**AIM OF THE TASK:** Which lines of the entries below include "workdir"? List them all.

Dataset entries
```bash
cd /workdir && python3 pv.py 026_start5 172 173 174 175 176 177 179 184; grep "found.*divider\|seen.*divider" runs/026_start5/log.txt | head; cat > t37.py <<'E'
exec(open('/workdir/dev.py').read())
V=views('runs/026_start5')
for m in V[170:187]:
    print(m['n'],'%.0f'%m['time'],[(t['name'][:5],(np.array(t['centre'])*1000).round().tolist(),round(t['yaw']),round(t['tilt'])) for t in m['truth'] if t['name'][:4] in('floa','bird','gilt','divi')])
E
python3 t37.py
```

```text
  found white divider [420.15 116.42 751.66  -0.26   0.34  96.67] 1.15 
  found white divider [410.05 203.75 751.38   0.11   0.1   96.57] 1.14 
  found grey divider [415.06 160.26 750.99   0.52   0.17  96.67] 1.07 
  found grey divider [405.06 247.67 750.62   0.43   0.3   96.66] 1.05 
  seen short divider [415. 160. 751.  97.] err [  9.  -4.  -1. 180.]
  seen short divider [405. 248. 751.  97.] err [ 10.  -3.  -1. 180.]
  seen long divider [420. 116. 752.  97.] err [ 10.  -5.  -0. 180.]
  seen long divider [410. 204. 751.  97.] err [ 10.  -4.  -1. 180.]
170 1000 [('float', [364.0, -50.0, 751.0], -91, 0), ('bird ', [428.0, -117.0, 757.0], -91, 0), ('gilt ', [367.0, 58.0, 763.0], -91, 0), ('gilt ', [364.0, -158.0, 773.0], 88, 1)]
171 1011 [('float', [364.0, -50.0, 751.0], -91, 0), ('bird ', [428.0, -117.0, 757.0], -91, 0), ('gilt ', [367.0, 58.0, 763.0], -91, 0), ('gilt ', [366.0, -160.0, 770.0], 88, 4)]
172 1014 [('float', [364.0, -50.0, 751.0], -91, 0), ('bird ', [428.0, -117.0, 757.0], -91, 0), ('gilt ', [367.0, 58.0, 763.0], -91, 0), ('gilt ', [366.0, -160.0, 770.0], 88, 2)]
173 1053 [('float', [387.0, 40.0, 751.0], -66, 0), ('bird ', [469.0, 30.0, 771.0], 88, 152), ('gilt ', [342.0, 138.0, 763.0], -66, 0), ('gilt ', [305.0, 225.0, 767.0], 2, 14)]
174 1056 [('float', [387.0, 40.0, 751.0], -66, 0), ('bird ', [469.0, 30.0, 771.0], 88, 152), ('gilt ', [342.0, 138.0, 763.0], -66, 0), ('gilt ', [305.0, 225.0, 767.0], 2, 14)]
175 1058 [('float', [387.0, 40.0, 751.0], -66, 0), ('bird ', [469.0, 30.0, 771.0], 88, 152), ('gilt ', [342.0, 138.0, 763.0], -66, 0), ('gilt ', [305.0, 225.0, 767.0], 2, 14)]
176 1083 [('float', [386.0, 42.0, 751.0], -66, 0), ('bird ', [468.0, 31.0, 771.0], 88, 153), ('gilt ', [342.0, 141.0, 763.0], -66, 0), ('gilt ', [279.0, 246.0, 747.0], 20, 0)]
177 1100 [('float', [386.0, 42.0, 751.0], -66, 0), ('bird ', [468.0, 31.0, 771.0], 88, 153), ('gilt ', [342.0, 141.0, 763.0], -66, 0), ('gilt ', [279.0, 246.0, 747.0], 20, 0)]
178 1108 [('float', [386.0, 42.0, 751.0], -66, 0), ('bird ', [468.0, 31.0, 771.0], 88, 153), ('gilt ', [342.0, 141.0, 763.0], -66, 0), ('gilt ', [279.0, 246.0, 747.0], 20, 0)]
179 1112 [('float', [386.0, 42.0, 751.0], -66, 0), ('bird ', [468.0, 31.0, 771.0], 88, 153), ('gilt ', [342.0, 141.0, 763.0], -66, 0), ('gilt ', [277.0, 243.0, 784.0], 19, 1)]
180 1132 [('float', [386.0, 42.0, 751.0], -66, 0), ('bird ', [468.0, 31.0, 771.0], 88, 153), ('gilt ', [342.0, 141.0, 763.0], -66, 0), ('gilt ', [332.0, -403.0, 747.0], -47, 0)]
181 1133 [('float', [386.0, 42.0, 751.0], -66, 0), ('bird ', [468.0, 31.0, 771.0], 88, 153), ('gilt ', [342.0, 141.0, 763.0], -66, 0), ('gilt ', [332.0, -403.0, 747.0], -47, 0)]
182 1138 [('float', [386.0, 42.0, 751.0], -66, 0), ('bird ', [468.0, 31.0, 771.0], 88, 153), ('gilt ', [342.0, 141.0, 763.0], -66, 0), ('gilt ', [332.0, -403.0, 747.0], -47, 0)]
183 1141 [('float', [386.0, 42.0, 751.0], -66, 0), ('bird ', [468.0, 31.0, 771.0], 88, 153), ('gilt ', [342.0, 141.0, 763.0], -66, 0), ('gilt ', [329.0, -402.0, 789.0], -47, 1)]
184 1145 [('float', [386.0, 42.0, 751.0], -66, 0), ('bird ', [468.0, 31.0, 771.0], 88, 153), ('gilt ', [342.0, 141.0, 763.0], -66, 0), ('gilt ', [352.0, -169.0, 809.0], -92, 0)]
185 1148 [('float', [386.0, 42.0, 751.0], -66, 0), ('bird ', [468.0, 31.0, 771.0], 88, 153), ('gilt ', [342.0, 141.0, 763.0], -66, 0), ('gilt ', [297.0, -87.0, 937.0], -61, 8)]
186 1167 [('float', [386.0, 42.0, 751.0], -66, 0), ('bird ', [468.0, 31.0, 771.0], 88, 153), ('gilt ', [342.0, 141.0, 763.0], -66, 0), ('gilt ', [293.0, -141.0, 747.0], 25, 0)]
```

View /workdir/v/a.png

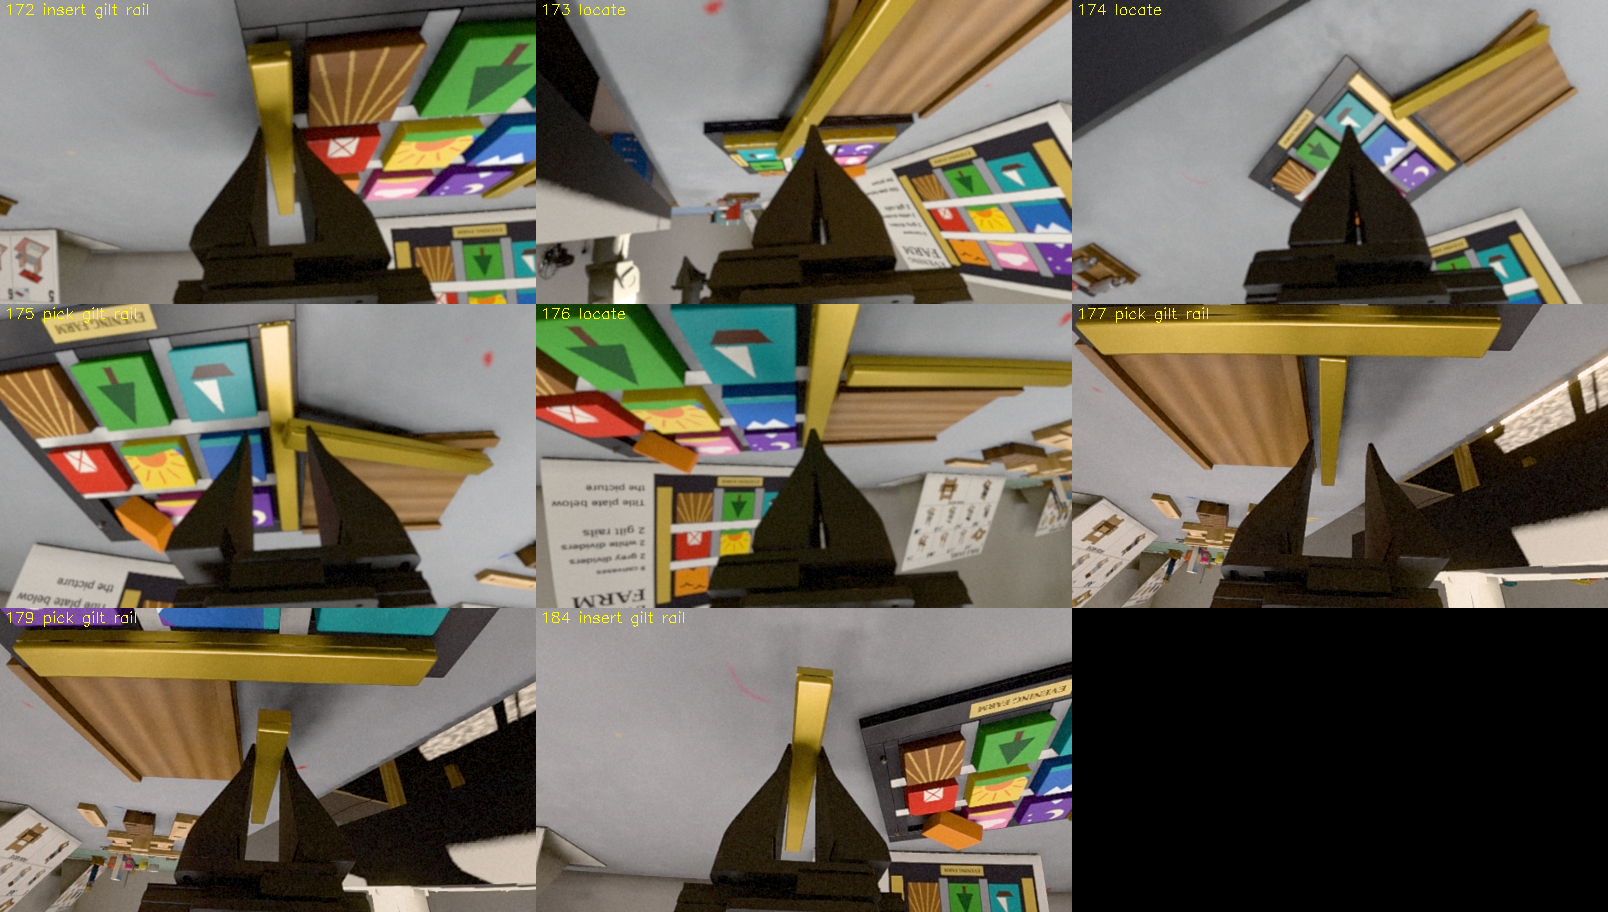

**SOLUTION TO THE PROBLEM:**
cd /workdir && python3 pv.py 026_start5 172 173 174 175 176 177 179 184; grep "found.*divider\|seen.*divider" runs/026_start5/log.txt | head; cat > t37.py <<'E'
exec(open('/workdir/dev.py').read())
View /workdir/v/a.png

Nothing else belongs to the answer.